У него ко мне был Нью-Йорк
Часть 26 из 36 Информация о книге
Для доступа к библиотеке пройдите авторизацию
А моя подружка А. тем временем училась высекать совсем другие искры. Она находилась в поиске взаимности и потому пропускала через своё сознание тысячи историй, каждая из которых была вполне достойна шанса.
Многие соприкосновения с реальностью А. трактовала как возможный намёк на роман, и потому, если бы она была писательницей, у неё составился бы сборник рассказов куда более увлекательный. Одну зарисовку по её рассказу я бесстыже забрала себе.
Она, нарядная, в красном шёлковом платье, едет на метро на концерт британской рок-группы «Spiritualized». Её потенциальный бойфренд, тот, с кем сегодня назначено свидание, приехал первым, и он уже на месте, он уже написал ей, а она опаздывает.
Она выходит из подземки в глубинах Бруклина и понимает, что зря не взяла с собой зонт. За пятнадцать минут, что она тряслась в поезде, небо затянуло чёрным, установилась плотная стена яростного дождя.
Пришлось натянуть кожаную куртку на макушку. Бедная её укладка, бедный её макияж smokey eyes. Она бежит прямо в дождь. Платье сначала в крапинку от капель, а через секунду — в пятнах воды, и вот оно стремительно становится мокрым.
Через пять минут такого бега она — с потёкшей тушью — в отчаянии оглядывается по сторонам. Куда спрятаться? Где укрыться? Какой Нью-Йорк злой этим вечером.
Вдруг рядом раздаётся приятный мужской голос.
«Do you need an umbrella, miss?»[21]
Оказывается, всё это время за ней шёл этот симпатичный парень. «Творческая» небритость, кудрявые волосы, вуди-алленовские очки в роговой оправе, пальто в мелкую клетку. Но главное — прекрасный плотный зонт с деревянной ручкой.
«Oh, you’re so kind. Oh, thank you!»[22]
И вот она юркает к нему в укрытие, и они — совершенно друг другу незнакомые — делят зонт и бегут, прячась от дождя, по лужам, по тротуарам, по мокрой траве. Чужие, даже не узнавшие имён друг друга и ставшие героями одной сцены.
И вот они уже болтают о том и о сём. Под зонтиком — как в спонтанном убежище, в домике на двоих, в стихийно сложившемся мире симпатии между мужчиной и женщиной, которая легко могла бы стать началом долгой дороги.
Он, как выяснилось, — режиссёр документальных видео для сайта New York Magazine. И музыку он любит. И в Бруклине он снимает крошечную студию. Словом, он — тот, кто мог бы понравиться ей. Она же — продюсер фестивалей. Такая, как она, ему тоже явно могла бы быть симпатична. Ещё поворот, ещё проулок, ещё квартал, и они наконец-то добегают до того зала, где проходит концерт. Это старинное здание, некогда театр, восстановленный в стиле американского барокко, когда много золота и аляповатых скульптур. Именно там и проходит концерт британской группы «Spiritualized». Именно там и ждёт её уже полчаса её бойфренд.
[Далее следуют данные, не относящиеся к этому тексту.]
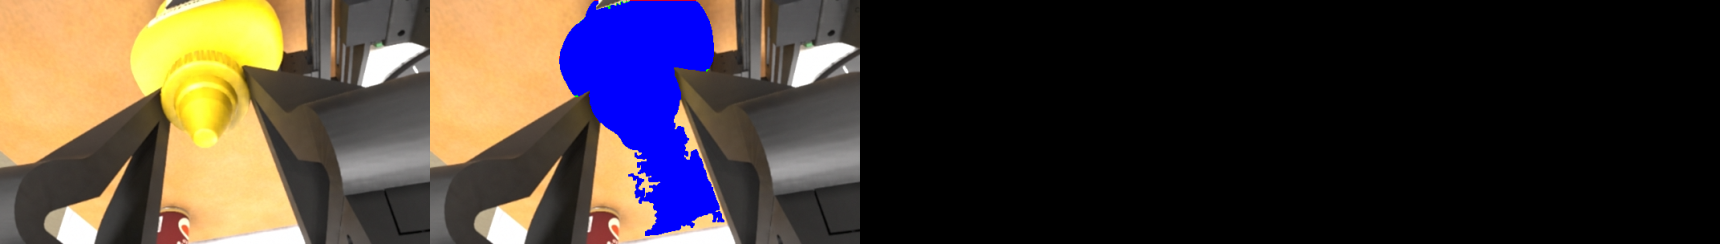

Они — уже под козырьком, украшенным белыми лампочками в стиле старых бродвейских вывесок. «Погоди, я отойду на минутку», — говорит новый знакомый, спасший её от дождя. И он исчезает в толпе, закрыв зонт. Хлоп, и нет его больше.
Через секунду она уже целует в щёку своего потенциального бойфренда, того, с кем и было назначено это свидание, того, кто пришёл первым. И быстро выбрасывает из головы сцену под ливнем.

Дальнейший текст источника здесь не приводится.